Republicans James “Trey” Trainor and Sean Cooksey voted no, arguing that the federal government had already punished Cohen and the agency has other issues to pursue.

“In sum, the public record is complete with respect to the conduct at issue in these complaints, and Mr. Cohen has been punished by the government of the United States for the conduct at issue in these matters,” Trainor and Cooksey said in a statement.

“Thus, we concluded that pursuing these matters further was not the best use of agency resources,” they continued. “The Commission regularly dismisses matters where other government agencies have already adequately enforced and vindicated the Commission’s interests.”

Trump praised the vote to end what he called the “phony case against me” and criticized Cohen.

“I thank the Commission for their decision, ending this chapter of Fake News,” he said.

Daniels, whose real name is Stephanie Clifford, says she and Trump had an affair in 2006, after he married Melania Trump and she gave birth to their son, Barron. Trump has denied the affair.
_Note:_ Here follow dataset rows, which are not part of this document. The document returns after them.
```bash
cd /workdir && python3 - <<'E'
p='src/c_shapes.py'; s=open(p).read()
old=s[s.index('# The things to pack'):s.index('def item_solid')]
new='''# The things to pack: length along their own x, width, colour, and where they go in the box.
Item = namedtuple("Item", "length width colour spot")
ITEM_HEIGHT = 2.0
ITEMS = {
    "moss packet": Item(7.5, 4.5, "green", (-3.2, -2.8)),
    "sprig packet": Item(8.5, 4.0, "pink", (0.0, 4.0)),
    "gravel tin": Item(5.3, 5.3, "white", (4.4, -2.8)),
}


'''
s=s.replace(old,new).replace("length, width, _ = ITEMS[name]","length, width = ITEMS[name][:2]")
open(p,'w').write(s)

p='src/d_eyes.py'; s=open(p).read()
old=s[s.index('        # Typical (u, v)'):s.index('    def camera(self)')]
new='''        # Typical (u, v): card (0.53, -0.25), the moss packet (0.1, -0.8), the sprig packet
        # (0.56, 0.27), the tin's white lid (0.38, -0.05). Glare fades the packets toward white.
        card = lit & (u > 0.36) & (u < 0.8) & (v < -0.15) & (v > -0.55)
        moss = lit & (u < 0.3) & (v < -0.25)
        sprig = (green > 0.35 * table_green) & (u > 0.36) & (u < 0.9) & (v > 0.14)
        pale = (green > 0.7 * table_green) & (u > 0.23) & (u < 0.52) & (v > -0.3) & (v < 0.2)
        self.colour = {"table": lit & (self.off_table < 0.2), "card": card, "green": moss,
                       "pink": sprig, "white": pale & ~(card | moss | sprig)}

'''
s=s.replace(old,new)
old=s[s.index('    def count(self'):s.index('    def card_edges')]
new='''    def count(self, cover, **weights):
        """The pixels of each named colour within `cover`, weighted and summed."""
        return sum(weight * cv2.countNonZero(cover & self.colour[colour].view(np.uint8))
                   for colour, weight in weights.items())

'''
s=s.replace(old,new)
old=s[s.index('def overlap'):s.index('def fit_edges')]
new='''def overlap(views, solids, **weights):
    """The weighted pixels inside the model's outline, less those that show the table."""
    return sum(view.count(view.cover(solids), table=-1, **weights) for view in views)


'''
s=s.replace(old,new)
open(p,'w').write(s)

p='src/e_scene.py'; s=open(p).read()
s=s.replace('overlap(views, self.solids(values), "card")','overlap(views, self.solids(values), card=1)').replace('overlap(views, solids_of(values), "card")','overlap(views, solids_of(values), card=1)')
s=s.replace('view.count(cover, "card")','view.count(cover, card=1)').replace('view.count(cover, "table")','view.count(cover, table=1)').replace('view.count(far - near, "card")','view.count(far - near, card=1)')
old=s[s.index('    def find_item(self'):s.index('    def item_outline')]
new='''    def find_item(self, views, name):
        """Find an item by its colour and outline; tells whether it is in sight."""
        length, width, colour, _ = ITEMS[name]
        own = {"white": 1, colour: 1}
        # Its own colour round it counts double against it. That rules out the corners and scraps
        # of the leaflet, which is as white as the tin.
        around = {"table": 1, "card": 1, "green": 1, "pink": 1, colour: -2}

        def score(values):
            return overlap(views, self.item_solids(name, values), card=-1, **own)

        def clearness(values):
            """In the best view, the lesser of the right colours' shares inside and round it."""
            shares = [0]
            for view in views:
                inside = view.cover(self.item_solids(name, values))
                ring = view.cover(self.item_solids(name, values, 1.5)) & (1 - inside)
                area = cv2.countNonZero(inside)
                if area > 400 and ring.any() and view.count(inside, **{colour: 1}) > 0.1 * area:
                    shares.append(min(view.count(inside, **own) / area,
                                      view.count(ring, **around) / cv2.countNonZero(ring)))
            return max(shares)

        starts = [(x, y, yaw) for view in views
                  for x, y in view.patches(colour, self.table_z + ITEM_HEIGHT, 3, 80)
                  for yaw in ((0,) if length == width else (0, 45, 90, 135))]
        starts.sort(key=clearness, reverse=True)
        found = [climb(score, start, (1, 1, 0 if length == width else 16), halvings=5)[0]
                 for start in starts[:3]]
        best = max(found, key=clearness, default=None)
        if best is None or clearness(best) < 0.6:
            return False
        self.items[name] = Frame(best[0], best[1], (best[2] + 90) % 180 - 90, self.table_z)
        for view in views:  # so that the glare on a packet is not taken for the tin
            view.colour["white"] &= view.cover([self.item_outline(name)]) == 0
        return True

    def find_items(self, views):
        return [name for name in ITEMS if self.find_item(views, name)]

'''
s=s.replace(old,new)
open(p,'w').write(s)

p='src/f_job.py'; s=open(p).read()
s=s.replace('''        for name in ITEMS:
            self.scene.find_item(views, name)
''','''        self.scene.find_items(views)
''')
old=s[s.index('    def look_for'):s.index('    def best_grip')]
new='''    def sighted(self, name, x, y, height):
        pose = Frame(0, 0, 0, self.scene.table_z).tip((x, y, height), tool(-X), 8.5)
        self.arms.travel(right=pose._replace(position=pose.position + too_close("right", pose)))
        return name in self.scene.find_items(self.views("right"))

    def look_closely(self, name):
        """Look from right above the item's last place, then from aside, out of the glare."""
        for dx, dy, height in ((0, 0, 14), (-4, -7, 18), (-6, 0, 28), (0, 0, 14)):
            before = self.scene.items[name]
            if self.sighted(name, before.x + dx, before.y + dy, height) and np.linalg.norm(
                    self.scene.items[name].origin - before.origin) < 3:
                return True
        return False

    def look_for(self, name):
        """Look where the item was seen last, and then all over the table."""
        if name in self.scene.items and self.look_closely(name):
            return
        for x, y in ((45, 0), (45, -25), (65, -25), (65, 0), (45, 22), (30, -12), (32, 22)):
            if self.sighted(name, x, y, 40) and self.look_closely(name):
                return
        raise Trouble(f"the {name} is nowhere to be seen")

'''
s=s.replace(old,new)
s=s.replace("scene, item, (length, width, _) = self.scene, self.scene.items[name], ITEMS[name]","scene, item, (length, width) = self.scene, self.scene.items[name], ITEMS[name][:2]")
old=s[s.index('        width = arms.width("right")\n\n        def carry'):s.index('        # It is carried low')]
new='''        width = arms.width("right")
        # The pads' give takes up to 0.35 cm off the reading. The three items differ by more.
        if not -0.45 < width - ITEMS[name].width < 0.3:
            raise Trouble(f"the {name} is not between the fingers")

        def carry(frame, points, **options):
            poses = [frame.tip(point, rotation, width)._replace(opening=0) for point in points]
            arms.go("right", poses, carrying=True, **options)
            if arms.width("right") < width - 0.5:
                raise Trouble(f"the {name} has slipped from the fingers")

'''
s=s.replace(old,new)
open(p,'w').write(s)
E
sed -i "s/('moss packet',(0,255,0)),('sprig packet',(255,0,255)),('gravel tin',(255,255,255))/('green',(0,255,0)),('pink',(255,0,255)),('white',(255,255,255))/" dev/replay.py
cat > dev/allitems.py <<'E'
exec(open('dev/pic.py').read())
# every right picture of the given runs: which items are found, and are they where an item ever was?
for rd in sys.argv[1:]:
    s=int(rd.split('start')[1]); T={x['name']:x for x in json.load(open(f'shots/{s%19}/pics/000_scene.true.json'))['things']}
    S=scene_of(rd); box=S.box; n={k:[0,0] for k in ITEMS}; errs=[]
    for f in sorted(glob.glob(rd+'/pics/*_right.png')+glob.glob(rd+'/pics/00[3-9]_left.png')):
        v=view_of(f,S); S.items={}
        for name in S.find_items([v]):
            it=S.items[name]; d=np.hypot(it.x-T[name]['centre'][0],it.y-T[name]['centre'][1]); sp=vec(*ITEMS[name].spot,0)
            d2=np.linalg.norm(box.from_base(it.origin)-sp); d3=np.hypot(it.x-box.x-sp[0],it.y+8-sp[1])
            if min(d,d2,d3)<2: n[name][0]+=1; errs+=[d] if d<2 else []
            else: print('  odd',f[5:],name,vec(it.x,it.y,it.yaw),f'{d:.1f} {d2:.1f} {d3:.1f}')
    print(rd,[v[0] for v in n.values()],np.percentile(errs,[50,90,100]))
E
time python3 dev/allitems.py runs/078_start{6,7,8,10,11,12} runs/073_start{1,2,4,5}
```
https://www.cnn.com/2021/05/06/poli...-hush-money-payment-stormy-daniels/index.html
 
Has anyone noticed how TRUMP Corrupted the FEC with Cronies to overlook his election crimes and other future criminal intentions?

Trump loves to cheat by stacking his poker hand- full of TRUMP cards!

He did this in every branch of the government while he is in office- and continues to do this by endorsing criminals, liars, and cheats in political races- even after leaving office to help him win re-election and interfere with all the investigations he is under.

Just wanted to know who all is paying attention here- and being honest about it!